Before I wind up I acknowledge that the Minister for Education and Training has initiated an independent inquiry into how the Department of Education responds to the risk of abuse in public education facilities, including TasTAFE. I am going to talk to the minister about this at some point this week, but I had a briefing last week. I share the concerns of survivors about how the scope of this inquiry could be narrowed where it will become forward-looking, because there is a very real risk here that if we do not make sure the independent reviewer is given the greatest possible scope to invite survivors, family and other members of school communities who may have important information to come forward about historical abuse, we run the very real risk of retraumatising people, because the royal commission did not deal with the public education system.

The royal commission's work was focused on institutions such as the Catholic Church, the Anglican Church, the Salvation Army and a number of other institutions where for periods the abuse and harm of children was rife and systemic. The royal commission did not deal with Tasmania's Department of Education, for example, and we know that there were children who were harmed by employees of the Tasmanian Education department historically. We have to make sure that those survivors or family members of victims are invited to give testimony to the independent inquiry process because unless you confront what happened historically, not only are you potentially depriving survivors of justice, but it is very difficult to map a clear safe path forward in our schools and other public educational institutions.

I know that the Minister for Education and Training feels passionately about the safety and wellbeing of children.

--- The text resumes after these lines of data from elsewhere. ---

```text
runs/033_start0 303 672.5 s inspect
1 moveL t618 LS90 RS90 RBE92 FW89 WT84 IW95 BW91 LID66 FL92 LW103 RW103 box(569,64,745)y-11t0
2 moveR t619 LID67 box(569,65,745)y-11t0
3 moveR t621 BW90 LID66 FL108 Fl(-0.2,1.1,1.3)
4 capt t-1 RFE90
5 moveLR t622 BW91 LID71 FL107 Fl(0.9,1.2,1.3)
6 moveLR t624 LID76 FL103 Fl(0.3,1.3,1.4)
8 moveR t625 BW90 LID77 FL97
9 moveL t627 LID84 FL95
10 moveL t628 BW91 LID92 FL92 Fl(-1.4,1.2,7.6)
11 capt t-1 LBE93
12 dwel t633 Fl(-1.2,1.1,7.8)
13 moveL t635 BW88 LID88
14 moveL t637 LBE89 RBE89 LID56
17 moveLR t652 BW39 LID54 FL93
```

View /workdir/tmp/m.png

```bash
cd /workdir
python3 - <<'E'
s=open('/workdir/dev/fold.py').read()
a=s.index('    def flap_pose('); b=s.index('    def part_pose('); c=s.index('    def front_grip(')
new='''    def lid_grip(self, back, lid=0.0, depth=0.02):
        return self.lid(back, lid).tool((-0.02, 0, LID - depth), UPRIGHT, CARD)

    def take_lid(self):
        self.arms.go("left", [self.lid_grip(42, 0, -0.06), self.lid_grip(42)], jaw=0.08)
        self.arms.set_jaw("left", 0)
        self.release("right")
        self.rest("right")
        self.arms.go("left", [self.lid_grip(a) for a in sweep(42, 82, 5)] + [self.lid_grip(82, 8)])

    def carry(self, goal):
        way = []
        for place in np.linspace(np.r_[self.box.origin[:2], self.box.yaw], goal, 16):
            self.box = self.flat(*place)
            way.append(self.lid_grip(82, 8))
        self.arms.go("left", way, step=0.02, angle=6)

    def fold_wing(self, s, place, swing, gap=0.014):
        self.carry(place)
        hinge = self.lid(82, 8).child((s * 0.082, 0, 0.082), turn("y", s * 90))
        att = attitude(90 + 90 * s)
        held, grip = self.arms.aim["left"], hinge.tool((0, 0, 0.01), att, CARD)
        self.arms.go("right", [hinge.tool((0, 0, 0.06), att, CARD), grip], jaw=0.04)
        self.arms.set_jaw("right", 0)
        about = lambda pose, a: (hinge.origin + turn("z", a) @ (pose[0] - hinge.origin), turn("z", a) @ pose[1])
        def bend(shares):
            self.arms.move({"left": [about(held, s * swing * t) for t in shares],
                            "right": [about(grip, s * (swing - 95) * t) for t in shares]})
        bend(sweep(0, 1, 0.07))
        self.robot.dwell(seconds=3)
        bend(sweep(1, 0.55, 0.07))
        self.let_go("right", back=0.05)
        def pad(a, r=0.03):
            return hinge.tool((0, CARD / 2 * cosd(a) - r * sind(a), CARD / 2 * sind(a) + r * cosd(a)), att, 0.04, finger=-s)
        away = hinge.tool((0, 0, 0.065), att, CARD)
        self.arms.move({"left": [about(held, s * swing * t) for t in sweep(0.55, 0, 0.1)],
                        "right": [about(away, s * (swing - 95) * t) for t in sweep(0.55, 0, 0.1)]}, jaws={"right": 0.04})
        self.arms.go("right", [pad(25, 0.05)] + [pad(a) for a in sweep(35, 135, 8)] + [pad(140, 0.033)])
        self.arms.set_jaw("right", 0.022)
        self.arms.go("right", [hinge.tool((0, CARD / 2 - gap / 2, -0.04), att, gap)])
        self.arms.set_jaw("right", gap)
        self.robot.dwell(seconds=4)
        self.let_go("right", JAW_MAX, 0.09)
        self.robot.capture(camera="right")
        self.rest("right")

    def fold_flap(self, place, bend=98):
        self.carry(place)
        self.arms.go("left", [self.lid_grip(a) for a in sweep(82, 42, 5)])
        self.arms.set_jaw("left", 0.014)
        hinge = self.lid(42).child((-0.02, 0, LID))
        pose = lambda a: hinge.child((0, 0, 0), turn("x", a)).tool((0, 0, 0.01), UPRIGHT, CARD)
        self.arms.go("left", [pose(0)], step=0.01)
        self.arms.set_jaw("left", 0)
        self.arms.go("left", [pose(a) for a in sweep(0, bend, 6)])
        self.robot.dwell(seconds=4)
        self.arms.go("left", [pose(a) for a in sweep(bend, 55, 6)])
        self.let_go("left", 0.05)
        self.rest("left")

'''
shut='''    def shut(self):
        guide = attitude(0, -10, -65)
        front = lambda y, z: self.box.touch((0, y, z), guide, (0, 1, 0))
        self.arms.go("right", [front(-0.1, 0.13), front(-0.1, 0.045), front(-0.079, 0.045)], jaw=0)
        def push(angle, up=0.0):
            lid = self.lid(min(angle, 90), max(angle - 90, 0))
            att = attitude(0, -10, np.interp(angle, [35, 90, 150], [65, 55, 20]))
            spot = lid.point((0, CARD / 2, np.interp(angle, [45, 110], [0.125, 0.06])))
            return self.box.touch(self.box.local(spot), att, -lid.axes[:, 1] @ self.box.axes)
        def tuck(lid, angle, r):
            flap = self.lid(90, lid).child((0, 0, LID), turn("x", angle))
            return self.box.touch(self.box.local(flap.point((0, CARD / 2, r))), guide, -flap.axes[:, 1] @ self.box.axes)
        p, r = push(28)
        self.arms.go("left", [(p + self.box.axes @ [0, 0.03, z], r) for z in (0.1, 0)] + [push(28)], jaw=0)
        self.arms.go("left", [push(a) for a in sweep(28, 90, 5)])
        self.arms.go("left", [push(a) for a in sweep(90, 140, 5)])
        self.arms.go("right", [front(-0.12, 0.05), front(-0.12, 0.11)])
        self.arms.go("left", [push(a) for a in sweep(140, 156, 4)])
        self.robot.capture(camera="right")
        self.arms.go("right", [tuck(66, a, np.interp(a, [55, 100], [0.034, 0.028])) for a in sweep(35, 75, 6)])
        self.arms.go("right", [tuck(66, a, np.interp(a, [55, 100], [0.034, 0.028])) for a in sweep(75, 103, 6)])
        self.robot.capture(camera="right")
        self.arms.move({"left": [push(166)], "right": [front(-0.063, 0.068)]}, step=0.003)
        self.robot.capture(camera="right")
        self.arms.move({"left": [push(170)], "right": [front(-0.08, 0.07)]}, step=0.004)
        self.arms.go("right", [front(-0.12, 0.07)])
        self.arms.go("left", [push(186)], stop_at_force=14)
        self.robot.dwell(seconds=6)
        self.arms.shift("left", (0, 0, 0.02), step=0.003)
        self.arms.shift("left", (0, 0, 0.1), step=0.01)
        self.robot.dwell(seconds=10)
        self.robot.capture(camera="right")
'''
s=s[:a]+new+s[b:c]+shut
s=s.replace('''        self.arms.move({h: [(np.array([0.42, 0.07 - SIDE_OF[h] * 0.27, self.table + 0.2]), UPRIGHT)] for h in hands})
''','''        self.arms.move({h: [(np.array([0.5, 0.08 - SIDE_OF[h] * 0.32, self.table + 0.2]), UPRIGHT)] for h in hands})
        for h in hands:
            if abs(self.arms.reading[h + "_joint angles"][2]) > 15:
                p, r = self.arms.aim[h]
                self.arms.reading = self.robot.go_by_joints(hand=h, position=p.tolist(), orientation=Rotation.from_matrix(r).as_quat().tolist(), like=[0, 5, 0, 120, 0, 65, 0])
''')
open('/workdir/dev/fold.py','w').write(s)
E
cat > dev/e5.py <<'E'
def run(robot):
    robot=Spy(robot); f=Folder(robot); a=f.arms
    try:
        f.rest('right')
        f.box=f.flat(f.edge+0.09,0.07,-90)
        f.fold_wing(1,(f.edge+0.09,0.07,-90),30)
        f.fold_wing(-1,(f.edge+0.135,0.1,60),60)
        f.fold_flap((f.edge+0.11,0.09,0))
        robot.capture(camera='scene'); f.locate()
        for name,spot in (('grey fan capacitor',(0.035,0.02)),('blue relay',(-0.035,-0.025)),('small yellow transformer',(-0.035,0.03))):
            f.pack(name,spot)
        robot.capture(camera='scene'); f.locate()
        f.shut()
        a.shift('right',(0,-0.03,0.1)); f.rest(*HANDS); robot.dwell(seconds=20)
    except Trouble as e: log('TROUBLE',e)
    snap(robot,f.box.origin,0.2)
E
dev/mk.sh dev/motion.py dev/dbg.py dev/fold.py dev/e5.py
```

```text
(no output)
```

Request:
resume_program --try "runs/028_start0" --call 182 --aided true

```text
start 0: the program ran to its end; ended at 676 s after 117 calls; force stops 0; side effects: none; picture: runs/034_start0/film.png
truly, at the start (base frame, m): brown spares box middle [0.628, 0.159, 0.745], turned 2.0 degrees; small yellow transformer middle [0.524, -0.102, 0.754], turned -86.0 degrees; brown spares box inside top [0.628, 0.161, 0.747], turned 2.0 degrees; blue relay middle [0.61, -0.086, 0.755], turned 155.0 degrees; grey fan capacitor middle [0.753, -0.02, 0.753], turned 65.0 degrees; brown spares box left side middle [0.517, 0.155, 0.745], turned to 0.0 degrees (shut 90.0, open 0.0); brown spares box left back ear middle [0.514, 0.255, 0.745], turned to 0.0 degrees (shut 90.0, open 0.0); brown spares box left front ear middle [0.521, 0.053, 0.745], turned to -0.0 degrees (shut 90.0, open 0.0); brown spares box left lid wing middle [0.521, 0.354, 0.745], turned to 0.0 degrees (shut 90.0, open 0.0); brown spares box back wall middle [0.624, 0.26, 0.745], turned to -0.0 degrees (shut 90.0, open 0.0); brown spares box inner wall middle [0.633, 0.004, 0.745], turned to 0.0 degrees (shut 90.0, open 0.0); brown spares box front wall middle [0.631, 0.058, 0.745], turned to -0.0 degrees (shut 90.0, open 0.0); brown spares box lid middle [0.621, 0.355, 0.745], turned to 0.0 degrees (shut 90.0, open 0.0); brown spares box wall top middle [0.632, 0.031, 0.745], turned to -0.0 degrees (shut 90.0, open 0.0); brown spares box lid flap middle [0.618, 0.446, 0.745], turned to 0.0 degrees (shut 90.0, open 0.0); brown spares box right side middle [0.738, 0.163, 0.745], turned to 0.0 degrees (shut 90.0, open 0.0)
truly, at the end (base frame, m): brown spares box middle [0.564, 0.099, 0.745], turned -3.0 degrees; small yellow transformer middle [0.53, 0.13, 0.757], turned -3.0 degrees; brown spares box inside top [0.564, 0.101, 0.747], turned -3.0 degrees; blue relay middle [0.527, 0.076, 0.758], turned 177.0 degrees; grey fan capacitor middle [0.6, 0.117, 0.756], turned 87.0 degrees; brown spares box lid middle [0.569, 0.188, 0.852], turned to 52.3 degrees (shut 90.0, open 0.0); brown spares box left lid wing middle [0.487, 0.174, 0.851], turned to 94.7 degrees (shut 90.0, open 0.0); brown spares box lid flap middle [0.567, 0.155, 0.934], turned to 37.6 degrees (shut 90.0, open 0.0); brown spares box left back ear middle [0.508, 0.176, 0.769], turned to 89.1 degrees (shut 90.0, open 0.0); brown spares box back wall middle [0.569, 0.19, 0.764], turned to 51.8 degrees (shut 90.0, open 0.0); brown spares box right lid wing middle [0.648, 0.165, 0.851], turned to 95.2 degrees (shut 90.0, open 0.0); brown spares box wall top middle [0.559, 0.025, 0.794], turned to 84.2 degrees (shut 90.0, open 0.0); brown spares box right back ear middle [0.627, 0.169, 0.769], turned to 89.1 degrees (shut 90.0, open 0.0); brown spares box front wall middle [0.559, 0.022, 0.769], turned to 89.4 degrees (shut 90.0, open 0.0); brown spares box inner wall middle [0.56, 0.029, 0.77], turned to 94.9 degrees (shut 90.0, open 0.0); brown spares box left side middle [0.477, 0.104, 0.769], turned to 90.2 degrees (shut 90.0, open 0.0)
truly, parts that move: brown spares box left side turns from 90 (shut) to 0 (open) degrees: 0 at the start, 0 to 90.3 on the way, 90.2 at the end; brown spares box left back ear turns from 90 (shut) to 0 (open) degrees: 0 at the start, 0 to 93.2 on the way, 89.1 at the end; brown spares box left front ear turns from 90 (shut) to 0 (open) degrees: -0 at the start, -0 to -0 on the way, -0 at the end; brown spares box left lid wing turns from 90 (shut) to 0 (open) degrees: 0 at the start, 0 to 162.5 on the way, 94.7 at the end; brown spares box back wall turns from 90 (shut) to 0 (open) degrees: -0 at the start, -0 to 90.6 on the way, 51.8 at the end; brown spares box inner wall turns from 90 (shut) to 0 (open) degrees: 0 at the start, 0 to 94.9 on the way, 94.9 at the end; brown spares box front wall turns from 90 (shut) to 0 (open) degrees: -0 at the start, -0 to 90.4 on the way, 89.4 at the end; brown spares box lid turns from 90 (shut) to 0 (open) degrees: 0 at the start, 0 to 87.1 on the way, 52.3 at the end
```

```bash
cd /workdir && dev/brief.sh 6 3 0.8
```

I simply encourage him to make sure that he gives that independent reviewer, whoever they are, the greatest possible authority to conduct that review process in a way that is sensitive and rigorous, and that Tasmanians who experienced abuse in a public education setting historically are respected and invited to be heard. It will be that knowledge and testimony which will help us as Tasmanians - this parliament, the minister and the department - to make sure that our outstanding Department of Education has the most robust child-focused, trauma-informed responses in place for every child who goes through the education system in a public setting in Tasmania.

With those few words, I am very glad to say the Greens will be supporting this legislation.